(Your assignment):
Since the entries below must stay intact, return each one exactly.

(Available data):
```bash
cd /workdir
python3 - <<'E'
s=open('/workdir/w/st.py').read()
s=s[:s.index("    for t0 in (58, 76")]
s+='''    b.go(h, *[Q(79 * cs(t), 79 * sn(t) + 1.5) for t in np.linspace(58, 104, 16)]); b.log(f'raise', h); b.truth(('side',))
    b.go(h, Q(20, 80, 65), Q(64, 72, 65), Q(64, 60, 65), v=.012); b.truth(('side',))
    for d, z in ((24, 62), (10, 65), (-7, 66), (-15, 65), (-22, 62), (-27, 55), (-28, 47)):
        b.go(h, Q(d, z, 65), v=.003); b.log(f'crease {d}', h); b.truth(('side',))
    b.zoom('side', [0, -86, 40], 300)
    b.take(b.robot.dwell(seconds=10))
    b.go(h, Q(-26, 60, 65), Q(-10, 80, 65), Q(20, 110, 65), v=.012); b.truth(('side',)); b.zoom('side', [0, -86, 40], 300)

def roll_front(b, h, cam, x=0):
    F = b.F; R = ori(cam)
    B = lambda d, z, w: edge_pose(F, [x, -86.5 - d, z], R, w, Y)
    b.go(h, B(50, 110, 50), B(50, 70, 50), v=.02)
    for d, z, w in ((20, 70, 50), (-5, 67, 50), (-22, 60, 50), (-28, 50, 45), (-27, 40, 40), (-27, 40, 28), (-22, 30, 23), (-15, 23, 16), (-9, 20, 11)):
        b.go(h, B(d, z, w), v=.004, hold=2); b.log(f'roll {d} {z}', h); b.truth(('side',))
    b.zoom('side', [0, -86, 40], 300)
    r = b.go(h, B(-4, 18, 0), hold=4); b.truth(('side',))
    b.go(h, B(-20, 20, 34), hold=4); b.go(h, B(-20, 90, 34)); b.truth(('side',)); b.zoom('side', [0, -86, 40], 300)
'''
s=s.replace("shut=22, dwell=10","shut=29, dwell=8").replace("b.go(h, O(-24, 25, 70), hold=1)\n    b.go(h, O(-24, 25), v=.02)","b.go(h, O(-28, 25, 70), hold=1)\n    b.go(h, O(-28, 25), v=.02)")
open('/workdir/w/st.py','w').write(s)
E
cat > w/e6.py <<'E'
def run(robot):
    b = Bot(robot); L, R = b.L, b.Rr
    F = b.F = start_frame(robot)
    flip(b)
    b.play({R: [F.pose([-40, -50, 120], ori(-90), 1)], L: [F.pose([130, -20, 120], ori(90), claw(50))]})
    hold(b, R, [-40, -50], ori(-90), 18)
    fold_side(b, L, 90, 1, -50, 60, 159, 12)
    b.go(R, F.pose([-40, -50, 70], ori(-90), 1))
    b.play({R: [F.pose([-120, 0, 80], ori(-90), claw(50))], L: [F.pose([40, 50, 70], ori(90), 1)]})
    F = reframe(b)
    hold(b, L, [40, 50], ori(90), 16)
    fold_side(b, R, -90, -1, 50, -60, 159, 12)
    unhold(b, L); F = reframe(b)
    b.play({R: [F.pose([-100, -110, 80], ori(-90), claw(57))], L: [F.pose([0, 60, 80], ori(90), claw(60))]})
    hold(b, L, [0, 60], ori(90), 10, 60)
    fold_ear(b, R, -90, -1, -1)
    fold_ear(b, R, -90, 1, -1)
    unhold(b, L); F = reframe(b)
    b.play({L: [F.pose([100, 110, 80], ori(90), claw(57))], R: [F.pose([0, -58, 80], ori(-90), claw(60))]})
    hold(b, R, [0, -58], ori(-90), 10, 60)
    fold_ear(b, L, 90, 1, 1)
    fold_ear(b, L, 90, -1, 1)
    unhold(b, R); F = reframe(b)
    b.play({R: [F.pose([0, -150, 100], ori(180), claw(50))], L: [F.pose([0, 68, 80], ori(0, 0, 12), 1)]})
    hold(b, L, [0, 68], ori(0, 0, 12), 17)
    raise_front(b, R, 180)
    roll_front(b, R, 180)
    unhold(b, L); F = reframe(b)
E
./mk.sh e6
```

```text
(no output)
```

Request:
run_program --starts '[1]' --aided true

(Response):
```bash
cd /workdir
python3 - <<'E'
s=open('/workdir/w/st.py').read()
s=s[:s.index("    for t0 in (58, 76")]
s+='''    b.go(h, *[Q(79 * cs(t), 79 * sn(t) + 1.5) for t in np.linspace(58, 104, 16)]); b.log(f'raise', h); b.truth(('side',))
    b.go(h, Q(20, 80, 65), Q(64, 72, 65), Q(64, 60, 65), v=.012); b.truth(('side',))
    for d, z in ((24, 62), (10, 65), (-7, 66), (-15, 65), (-22, 62), (-27, 55), (-28, 47)):
        b.go(h, Q(d, z, 65), v=.003); b.log(f'crease {d}', h); b.truth(('side',))
    b.zoom('side', [0, -86, 40], 300)
    b.take(b.robot.dwell(seconds=10))
    b.go(h, Q(-26, 60, 65), Q(-10, 80, 65), Q(20, 110, 65), v=.012); b.truth(('side',)); b.zoom('side', [0, -86, 40], 300)

def roll_front(b, h, cam, x=0):
    F = b.F; R = ori(cam)
    B = lambda d, z, w: edge_pose(F, [x, -86.5 - d, z], R, w, Y)
    b.go(h, B(50, 110, 50), B(50, 70, 50), v=.02)
    for d, z, w in ((20, 70, 50), (-5, 67, 50), (-22, 60, 50), (-28, 50, 45), (-27, 40, 40), (-27, 40, 28), (-22, 30, 23), (-15, 23, 16), (-9, 20, 11)):
        b.go(h, B(d, z, w), v=.004, hold=2); b.log(f'roll {d} {z}', h); b.truth(('side',))
    b.zoom('side', [0, -86, 40], 300)
    r = b.go(h, B(-4, 18, 0), hold=4); b.truth(('side',))
    b.go(h, B(-20, 20, 34), hold=4); b.go(h, B(-20, 90, 34)); b.truth(('side',)); b.zoom('side', [0, -86, 40], 300)
'''
s=s.replace("shut=22, dwell=10","shut=29, dwell=8").replace("b.go(h, O(-24, 25, 70), hold=1)\n    b.go(h, O(-24, 25), v=.02)","b.go(h, O(-28, 25, 70), hold=1)\n    b.go(h, O(-28, 25), v=.02)")
open('/workdir/w/st.py','w').write(s)
E
cat > w/e6.py <<'E'
def run(robot):
    b = Bot(robot); L, R = b.L, b.Rr
    F = b.F = start_frame(robot)
    flip(b)
    b.play({R: [F.pose([-40, -50, 120], ori(-90), 1)], L: [F.pose([130, -20, 120], ori(90), claw(50))]})
    hold(b, R, [-40, -50], ori(-90), 18)
    fold_side(b, L, 90, 1, -50, 60, 159, 12)
    b.go(R, F.pose([-40, -50, 70], ori(-90), 1))
    b.play({R: [F.pose([-120, 0, 80], ori(-90), claw(50))], L: [F.pose([40, 50, 70], ori(90), 1)]})
    F = reframe(b)
    hold(b, L, [40, 50], ori(90), 16)
    fold_side(b, R, -90, -1, 50, -60, 159, 12)
    unhold(b, L); F = reframe(b)
    b.play({R: [F.pose([-100, -110, 80], ori(-90), claw(57))], L: [F.pose([0, 60, 80], ori(90), claw(60))]})
    hold(b, L, [0, 60], ori(90), 10, 60)
    fold_ear(b, R, -90, -1, -1)
    fold_ear(b, R, -90, 1, -1)
    unhold(b, L); F = reframe(b)
    b.play({L: [F.pose([100, 110, 80], ori(90), claw(57))], R: [F.pose([0, -58, 80], ori(-90), claw(60))]})
    hold(b, R, [0, -58], ori(-90), 10, 60)
    fold_ear(b, L, 90, 1, 1)
    fold_ear(b, L, 90, -1, 1)
    unhold(b, R); F = reframe(b)
    b.play({R: [F.pose([0, -150, 100], ori(180), claw(50))], L: [F.pose([0, 68, 80], ori(0, 0, 12), 1)]})
    hold(b, L, [0, 68], ori(0, 0, 12), 17)
    raise_front(b, R, 180)
    roll_front(b, R, 180)
    unhold(b, L); F = reframe(b)
E
./mk.sh e6
```

```text
(no output)
```

Request:
run_program --starts '[1]' --aided true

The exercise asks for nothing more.